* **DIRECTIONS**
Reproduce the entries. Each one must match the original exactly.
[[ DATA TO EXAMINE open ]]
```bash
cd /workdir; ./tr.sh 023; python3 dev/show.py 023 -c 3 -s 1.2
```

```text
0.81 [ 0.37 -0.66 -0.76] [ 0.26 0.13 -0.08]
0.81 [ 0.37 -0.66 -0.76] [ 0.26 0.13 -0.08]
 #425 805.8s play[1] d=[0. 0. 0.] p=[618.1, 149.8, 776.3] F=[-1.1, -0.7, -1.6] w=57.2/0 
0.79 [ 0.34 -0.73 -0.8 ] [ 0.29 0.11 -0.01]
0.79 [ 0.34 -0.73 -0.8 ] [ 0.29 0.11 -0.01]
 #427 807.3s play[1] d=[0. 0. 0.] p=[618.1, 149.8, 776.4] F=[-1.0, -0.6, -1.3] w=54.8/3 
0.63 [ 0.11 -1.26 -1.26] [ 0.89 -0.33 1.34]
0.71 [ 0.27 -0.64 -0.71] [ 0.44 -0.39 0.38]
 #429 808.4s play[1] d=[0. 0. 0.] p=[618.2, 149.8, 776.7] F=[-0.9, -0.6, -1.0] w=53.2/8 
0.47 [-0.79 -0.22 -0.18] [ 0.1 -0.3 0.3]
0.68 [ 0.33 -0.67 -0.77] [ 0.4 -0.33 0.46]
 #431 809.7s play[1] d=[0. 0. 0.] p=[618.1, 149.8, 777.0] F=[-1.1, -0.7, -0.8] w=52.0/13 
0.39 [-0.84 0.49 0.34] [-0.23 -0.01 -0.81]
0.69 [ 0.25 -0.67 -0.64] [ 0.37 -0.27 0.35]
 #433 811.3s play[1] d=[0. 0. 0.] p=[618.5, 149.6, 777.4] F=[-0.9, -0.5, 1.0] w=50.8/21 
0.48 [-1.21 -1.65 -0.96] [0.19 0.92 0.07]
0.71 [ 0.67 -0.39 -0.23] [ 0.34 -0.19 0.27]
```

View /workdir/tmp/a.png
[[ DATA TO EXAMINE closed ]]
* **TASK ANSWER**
```bash
cd /workdir; ./tr.sh 023; python3 dev/show.py 023 -c 3 -s 1.2
```

```text
0.81 [ 0.37 -0.66 -0.76] [ 0.26 0.13 -0.08]
0.81 [ 0.37 -0.66 -0.76] [ 0.26 0.13 -0.08]
 #425 805.8s play[1] d=[0. 0. 0.] p=[618.1, 149.8, 776.3] F=[-1.1, -0.7, -1.6] w=57.2/0 
0.79 [ 0.34 -0.73 -0.8 ] [ 0.29 0.11 -0.01]
0.79 [ 0.34 -0.73 -0.8 ] [ 0.29 0.11 -0.01]
 #427 807.3s play[1] d=[0. 0. 0.] p=[618.1, 149.8, 776.4] F=[-1.0, -0.6, -1.3] w=54.8/3 
0.63 [ 0.11 -1.26 -1.26] [ 0.89 -0.33 1.34]
0.71 [ 0.27 -0.64 -0.71] [ 0.44 -0.39 0.38]
 #429 808.4s play[1] d=[0. 0. 0.] p=[618.2, 149.8, 776.7] F=[-0.9, -0.6, -1.0] w=53.2/8 
0.47 [-0.79 -0.22 -0.18] [ 0.1 -0.3 0.3]
0.68 [ 0.33 -0.67 -0.77] [ 0.4 -0.33 0.46]
 #431 809.7s play[1] d=[0. 0. 0.] p=[618.1, 149.8, 777.0] F=[-1.1, -0.7, -0.8] w=52.0/13 
0.39 [-0.84 0.49 0.34] [-0.23 -0.01 -0.81]
0.69 [ 0.25 -0.67 -0.64] [ 0.37 -0.27 0.35]
 #433 811.3s play[1] d=[0. 0. 0.] p=[618.5, 149.6, 777.4] F=[-0.9, -0.5, 1.0] w=50.8/21 
0.48 [-1.21 -1.65 -0.96] [0.19 0.92 0.07]
0.71 [ 0.67 -0.39 -0.23] [ 0.34 -0.19 0.27]
```

View /workdir/tmp/a.png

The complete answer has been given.